На обширной прогалине действительно рос единственный дуб. Ствол его был столь широк, что не хватило бы и трёх человек, чтобы объять его. На раскидистых ветвях было черно от необычайно огромной стаи ворон. Лоснящаяся чернота крыльев кишела, переливалась меду ветвями, образуя живую крону. Тысячи бездонных угольных глаз впились в Волкова, следя за каждым его шагом. Стоило ему лишь на пядь приблизиться к дереву, как подлесок наполнился птичьим криком и хлопаньем крыльев. Над небом прогалины завертелась воронка из чёрных перьев. Переступая через сеть мощных корней, выступающих из-под сугробов, Валерий вдруг услышал под своим сапогом необычное хлюпанье. Из снежных пор под прессом подошвы пузырями выходила кровавая пена. Присев, Волков начал разгребать верхний слой снежного покрова, постепенно оголяя алый лёд.

— Здесь они и лежали. Обе, — Игнат устало выдохнул и сел на один из коней, — бедные сиротки.

— Где тела?

— Как где? В матери-земле. На кладбище.

— Как? Кто позволил хоронить до приезда следователя?

— Староста приказал. Да и люди требовали. Как же покойников держать, душу на небо не пускать?

— Ясно… ладно, с этим разберёмся. Как выглядели тела?

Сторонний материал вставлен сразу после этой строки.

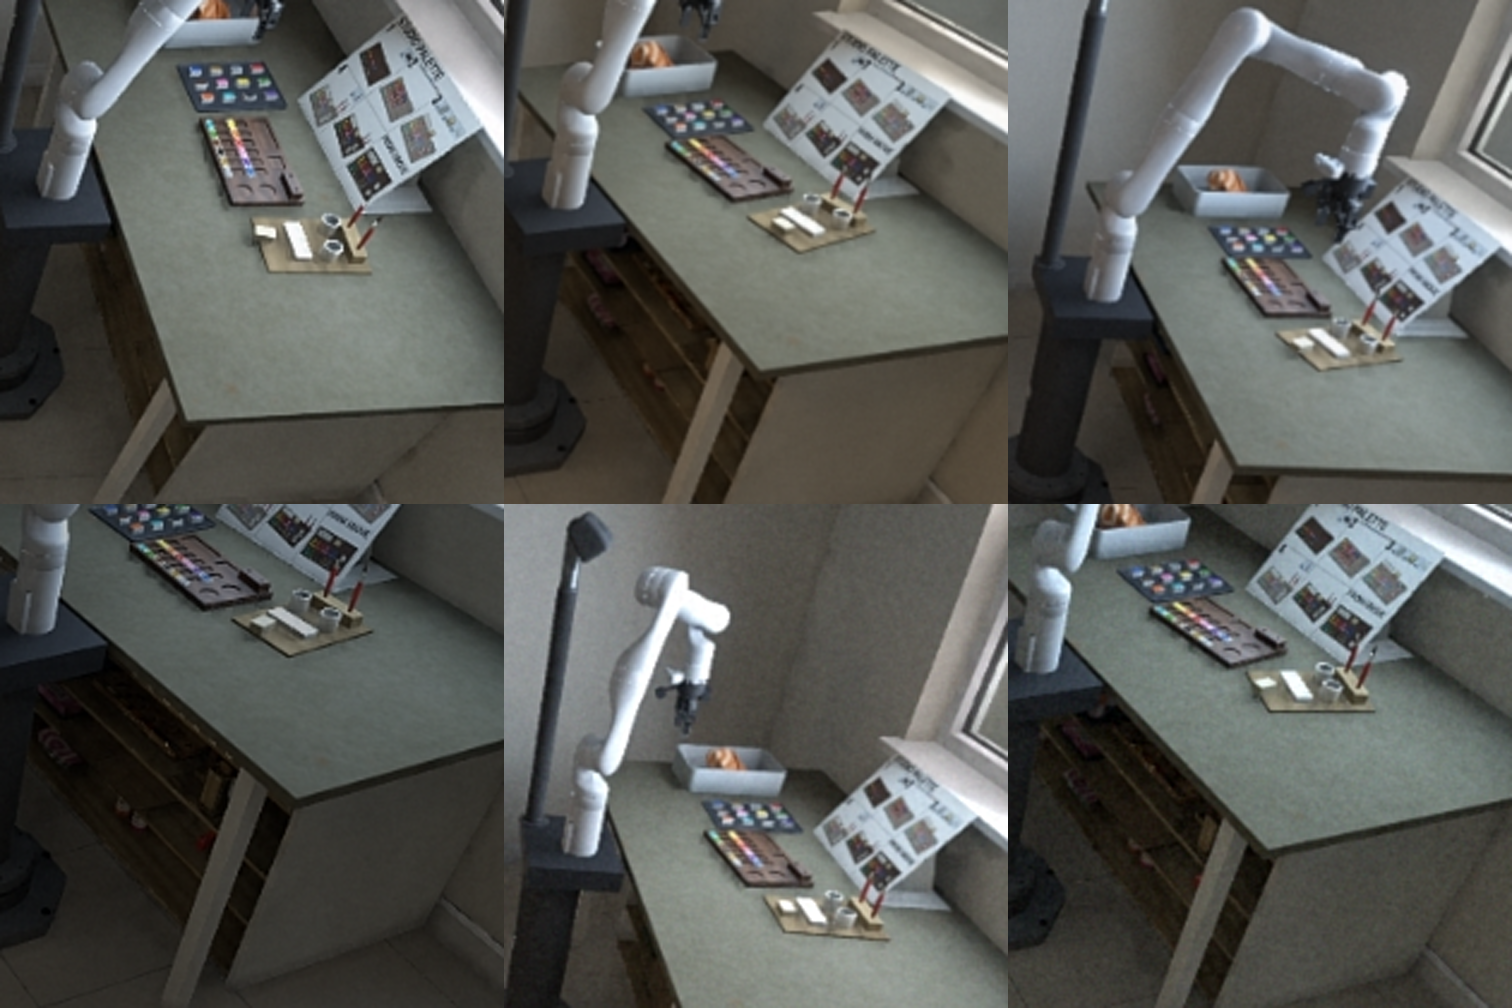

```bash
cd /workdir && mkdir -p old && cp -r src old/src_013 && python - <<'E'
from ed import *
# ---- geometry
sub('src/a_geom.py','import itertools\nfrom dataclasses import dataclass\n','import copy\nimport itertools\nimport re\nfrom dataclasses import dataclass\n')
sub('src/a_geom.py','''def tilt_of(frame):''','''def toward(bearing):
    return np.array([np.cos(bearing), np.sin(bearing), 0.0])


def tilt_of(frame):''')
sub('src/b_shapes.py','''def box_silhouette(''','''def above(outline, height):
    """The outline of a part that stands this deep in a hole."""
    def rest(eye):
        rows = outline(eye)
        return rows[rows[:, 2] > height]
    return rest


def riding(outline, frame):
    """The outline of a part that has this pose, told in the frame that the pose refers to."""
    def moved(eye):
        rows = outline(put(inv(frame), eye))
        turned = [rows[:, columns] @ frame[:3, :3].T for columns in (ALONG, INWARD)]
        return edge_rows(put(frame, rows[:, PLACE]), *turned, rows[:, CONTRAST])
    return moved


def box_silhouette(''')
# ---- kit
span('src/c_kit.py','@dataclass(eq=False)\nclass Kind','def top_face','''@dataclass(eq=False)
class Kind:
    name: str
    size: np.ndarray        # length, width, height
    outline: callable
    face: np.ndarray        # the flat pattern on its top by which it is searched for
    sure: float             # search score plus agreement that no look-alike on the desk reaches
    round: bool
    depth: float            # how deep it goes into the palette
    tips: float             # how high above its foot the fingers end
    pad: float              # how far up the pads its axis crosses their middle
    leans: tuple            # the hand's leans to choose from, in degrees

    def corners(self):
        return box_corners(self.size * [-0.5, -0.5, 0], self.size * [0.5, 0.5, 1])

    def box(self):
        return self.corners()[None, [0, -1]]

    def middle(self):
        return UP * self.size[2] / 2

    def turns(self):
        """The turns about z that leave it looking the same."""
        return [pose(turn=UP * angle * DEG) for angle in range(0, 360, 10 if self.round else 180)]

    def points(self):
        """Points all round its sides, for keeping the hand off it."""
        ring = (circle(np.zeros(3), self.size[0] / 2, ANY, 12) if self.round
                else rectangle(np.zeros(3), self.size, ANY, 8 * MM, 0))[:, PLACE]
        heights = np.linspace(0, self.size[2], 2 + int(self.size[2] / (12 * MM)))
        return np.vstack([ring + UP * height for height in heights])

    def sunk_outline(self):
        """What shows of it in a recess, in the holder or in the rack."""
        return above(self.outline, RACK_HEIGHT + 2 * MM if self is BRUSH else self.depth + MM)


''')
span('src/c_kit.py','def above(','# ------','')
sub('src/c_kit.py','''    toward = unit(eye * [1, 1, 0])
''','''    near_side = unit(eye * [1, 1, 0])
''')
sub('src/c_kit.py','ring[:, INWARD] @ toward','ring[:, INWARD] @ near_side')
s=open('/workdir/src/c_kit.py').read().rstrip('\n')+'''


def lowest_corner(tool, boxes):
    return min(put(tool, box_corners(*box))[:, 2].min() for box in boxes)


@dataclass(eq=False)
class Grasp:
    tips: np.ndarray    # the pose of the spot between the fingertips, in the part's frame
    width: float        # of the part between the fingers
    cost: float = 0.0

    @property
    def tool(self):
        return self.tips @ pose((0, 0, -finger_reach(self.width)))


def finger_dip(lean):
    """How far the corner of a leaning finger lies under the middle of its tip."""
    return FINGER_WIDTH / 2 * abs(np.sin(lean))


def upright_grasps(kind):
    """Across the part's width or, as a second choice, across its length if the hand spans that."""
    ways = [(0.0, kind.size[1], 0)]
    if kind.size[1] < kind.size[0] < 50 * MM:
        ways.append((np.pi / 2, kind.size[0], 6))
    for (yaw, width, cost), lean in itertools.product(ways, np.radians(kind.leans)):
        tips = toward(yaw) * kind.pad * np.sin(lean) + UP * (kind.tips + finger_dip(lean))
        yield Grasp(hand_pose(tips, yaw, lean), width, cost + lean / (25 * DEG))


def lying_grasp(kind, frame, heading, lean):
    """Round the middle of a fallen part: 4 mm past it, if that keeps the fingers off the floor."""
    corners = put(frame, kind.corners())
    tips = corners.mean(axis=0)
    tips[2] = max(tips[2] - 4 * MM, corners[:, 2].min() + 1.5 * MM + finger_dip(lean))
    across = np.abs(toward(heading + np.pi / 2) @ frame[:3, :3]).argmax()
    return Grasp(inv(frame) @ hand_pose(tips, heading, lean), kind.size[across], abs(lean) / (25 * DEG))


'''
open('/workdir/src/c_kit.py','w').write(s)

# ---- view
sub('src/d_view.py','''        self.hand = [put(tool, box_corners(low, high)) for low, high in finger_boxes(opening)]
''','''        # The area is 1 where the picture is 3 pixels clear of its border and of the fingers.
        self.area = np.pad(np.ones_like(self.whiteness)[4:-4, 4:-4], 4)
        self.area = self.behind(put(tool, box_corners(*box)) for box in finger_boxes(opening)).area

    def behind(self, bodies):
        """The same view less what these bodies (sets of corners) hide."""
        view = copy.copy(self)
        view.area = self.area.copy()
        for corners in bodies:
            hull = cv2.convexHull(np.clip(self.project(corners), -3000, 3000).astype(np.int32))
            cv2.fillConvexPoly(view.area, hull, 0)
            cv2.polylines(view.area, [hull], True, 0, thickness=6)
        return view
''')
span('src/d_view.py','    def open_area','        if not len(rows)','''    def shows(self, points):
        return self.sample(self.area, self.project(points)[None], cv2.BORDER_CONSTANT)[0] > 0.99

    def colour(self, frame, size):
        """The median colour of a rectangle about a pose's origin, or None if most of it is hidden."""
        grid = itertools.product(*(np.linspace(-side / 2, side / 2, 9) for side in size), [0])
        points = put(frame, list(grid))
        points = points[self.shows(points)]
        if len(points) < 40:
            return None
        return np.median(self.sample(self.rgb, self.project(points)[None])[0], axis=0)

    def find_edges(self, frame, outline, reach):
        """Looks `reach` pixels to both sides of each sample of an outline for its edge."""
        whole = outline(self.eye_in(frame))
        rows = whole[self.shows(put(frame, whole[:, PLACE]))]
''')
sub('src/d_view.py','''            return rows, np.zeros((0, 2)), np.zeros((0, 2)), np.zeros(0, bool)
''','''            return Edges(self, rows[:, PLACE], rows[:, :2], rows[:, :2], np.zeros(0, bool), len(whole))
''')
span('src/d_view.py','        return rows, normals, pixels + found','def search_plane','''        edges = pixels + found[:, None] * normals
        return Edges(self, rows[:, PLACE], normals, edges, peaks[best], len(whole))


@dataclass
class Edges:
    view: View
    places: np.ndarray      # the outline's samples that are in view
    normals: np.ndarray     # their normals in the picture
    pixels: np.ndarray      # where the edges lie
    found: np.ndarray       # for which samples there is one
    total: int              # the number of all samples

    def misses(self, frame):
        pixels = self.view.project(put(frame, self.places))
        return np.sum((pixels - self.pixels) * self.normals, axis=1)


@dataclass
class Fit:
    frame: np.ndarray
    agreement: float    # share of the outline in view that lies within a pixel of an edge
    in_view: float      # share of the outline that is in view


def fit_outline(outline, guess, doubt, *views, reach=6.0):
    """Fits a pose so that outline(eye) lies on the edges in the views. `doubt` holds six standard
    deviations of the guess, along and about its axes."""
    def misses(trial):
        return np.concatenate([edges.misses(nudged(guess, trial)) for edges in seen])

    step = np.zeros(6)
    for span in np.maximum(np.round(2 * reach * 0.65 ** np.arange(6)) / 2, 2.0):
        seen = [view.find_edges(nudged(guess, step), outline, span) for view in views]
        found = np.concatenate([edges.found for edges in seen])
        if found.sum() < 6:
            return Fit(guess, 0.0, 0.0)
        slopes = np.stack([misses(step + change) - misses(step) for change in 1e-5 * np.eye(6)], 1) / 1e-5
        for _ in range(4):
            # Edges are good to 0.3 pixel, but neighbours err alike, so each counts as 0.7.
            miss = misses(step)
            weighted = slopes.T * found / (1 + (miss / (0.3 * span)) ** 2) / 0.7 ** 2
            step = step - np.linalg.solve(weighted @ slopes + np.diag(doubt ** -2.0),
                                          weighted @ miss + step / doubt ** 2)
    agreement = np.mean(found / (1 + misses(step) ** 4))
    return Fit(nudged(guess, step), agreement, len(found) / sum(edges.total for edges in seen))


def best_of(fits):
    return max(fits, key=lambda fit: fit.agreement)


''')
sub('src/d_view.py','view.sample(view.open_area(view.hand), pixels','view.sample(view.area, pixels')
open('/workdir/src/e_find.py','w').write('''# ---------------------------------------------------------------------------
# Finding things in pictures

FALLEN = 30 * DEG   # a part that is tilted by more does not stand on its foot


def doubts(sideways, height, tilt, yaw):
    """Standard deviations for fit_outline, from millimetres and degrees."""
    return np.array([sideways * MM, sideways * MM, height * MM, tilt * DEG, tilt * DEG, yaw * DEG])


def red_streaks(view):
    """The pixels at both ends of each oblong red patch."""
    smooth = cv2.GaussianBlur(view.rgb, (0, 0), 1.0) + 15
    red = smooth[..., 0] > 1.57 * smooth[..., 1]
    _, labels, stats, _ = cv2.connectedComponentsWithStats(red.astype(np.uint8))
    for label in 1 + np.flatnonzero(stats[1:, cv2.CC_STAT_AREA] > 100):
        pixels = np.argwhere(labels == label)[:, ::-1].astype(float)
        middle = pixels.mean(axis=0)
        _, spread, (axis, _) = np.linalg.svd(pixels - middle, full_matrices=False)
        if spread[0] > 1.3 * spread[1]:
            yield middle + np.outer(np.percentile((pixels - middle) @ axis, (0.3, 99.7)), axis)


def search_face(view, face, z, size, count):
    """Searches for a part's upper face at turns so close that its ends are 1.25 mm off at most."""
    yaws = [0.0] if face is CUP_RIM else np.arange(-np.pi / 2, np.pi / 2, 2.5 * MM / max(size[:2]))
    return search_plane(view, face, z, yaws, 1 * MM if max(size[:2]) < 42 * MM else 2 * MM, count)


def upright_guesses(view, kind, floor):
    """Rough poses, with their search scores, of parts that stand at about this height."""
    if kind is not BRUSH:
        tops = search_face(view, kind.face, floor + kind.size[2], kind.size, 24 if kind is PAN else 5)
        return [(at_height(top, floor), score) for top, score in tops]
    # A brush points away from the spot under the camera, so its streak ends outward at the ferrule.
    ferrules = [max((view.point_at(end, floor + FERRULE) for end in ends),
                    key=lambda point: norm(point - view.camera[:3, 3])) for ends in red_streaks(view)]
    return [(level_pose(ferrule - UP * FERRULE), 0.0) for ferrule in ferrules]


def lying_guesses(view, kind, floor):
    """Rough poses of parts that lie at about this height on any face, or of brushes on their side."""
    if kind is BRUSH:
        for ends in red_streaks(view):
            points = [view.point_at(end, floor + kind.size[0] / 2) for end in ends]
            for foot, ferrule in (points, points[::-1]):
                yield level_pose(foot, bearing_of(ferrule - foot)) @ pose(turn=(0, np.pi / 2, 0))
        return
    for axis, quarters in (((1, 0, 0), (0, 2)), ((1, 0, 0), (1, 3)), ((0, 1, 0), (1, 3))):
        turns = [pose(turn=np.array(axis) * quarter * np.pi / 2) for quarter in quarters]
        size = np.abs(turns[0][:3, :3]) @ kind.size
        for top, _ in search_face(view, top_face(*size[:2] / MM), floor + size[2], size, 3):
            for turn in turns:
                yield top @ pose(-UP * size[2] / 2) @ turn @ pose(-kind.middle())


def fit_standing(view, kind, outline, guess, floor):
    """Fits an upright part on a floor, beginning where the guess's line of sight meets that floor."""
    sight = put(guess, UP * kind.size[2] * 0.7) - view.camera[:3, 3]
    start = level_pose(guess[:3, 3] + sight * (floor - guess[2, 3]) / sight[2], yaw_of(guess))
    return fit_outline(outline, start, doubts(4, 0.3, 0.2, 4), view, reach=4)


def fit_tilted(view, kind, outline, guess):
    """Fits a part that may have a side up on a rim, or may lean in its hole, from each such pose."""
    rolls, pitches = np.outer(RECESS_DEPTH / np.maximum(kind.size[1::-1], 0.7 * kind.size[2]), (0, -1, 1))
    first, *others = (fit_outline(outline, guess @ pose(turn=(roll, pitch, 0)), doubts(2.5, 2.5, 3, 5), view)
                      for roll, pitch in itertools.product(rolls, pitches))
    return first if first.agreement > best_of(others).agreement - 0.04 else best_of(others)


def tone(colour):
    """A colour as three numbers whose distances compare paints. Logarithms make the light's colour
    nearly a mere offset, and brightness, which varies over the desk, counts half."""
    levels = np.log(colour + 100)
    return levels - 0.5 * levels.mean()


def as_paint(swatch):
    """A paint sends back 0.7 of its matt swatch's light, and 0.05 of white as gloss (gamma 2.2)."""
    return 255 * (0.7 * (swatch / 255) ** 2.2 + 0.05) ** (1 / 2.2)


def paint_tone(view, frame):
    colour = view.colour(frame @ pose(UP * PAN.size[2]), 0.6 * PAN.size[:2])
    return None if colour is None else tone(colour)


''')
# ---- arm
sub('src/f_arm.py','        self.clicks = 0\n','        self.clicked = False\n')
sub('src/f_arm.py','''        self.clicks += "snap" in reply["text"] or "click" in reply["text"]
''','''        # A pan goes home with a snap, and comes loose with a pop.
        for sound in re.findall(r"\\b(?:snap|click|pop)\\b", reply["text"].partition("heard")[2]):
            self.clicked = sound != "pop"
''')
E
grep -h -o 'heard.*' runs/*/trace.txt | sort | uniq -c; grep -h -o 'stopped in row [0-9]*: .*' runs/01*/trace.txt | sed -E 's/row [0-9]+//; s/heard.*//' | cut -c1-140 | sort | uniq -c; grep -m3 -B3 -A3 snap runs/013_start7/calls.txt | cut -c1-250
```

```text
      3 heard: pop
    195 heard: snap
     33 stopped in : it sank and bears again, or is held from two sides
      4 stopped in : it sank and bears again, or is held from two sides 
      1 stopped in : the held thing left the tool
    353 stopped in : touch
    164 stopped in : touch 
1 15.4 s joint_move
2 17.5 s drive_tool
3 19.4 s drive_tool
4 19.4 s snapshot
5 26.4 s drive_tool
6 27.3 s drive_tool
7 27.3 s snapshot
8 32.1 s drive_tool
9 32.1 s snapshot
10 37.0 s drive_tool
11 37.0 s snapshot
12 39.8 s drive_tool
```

— Ну, тела… не стану врать — не верю я, что звери-то на них напали.

— А кто, люди?

— Нет, товарищ комиссар, и не люди-то были. Вокруг тел и впрямь следы звериные были. Но зверя ни одного… ни одной породы. Медвежьи, волчьи, птичьи и… оленьи. И следы-то странные. Больше обыкновенных и оттиск, словно животные те не на четвереньках ходят, а как мы, на двух.

— Бред.

— Всем, чем можно клянусь. Я охотник в пятом поколении. Не существует волков, способных за раз почти полностью перекусить шею, нет филинов под два метра, шагающих по сугробам и отрывающих огромные ломти мяса, не существует медведей, вырывающих волосы с корнем, и уж точно нет оленей, способных тяжестью своей раздробить копытом кость или отломить рогами сук, — старик показал на выпирающий из ствола отломок и лежащую под ним приличную ветвь.

Волков встал и подошёл к обломку. Кто-то действительно приложил немало усилий, чтобы выломать ветку с мясом, и сила эта была такой, что на коре ветки осталось несколько зазубрин, как от пилы. Приглядевшись, комиссар заметил ещё несколько полуотломанных ветвей. Они не были полностью отделены от ствола и лишь немного свисали книзу. Подтянувшись к ближайшей такой ветви, Волков увидел на коре характерные очертания птичьих пальцев. Сила их была столь велика, что кора и часть древесины под ней вогнулась вглубь, а острые, как бритвы, когти оставили три передних надреза и один задний. На ветру колыхался небольшой кусок белого пуха, застрявший в трещине коры.